BY GRETA CUYLER
A head-on collision on the first day nearly derailed their quest, but a Weare father and son captured third place in a four-day endurance snowmobile ride across Labrador, Canada. Bill Boisvert, 62, and his son Bunk Boisvert, 40, finished Cain’s Quest Snowmobile Endurance race Thursday, March 14.
“It’s unlike anything I’ve ever done before. There aren’t any words to describe what the riding is like; my body is just destroyed,” Bunk said hours after he and his father crossed the finish line.
There were 29 teams competing for the $50,000 prize, traveling 2,000 kilometers -- more than 1,200 miles -- through deep snow, thick woods and snowdrifts. With no trails and only GPS to guide them, the teams raced day and night, stopping at checkpoints and two mandatory layovers.
The Boisverts, who run a local excavating business, almost didn’t finish this year’s race. Teams began leaving at 20-minute intervals Sunday morning. Five miles out and traveling at least 65 mph, Bunk Boisvert rounded a corner and collided head-on with a snowmobile that was not part of the race.
Bunk’s sled was totaled, and he spent three hours in the hospital, getting stitches for a cut on his eyelid. Bill Boisvert told his son he could fix the snowmobile if Bunk was up to continuing the race.
By the time the two got going again, they were seven hours behind their starting time and 12 hours behind the lead team. “I have no idea how we did it, I really don’t,” said Bunk. “I’m riding with my father, who’s 62 years old, and he’s one tough man. He just doesn’t give up.”
This was Bill Boisvert’s second year attempting the race. Last year, he and a friend tried, but mechanical problems forced them to drop out about a third of the way through.

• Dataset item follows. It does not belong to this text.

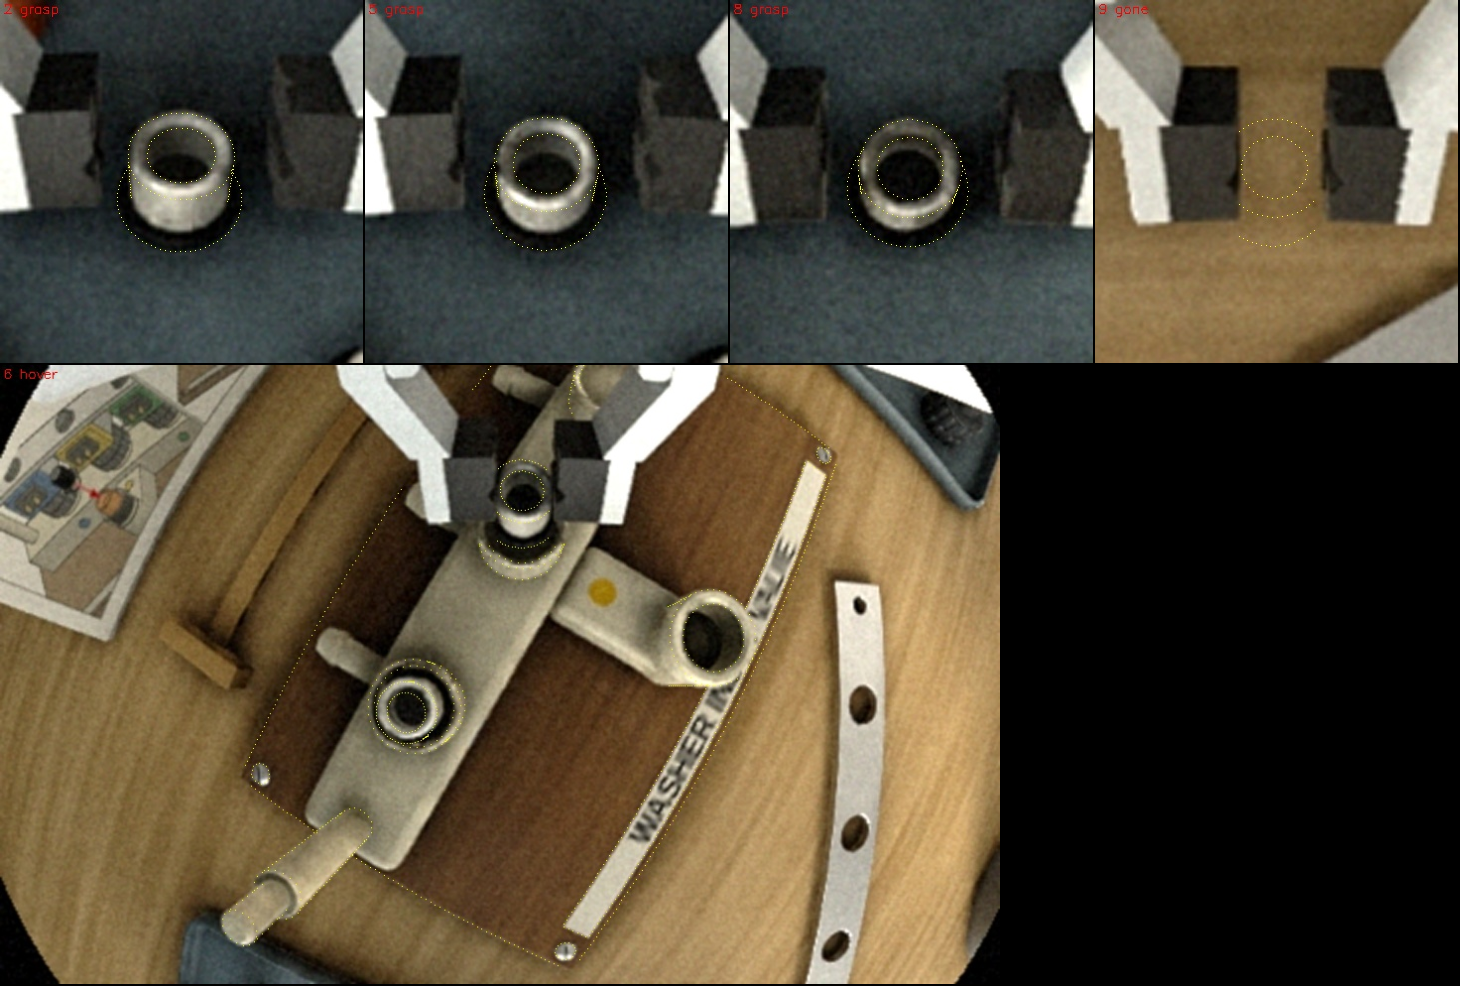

Bunk learned to snowmobile from his father at age 3 and says he rides with his dad every chance he gets. Bill takes the winter off and snowmobiles. Still, nothing could prepare them for the frigid 40-below temperatures of Labrador.
“It’s the coldest weather I’ve ever been in,” said Bunk. They rode across mountains and flat lands and through woods where there was barely enough room for the snowmobiles to fit. They traveled along the edge of rivers and along snow bridges, which would give out as they drove across.
Four days later and with an average of about five hours’ sleep a night, father and son made it to the finish line with a huge crowd of well-wishers. Bunk says he’s tired, but his father’s already thinking about next year.
“He’s already asking me to come back,” Bunk said.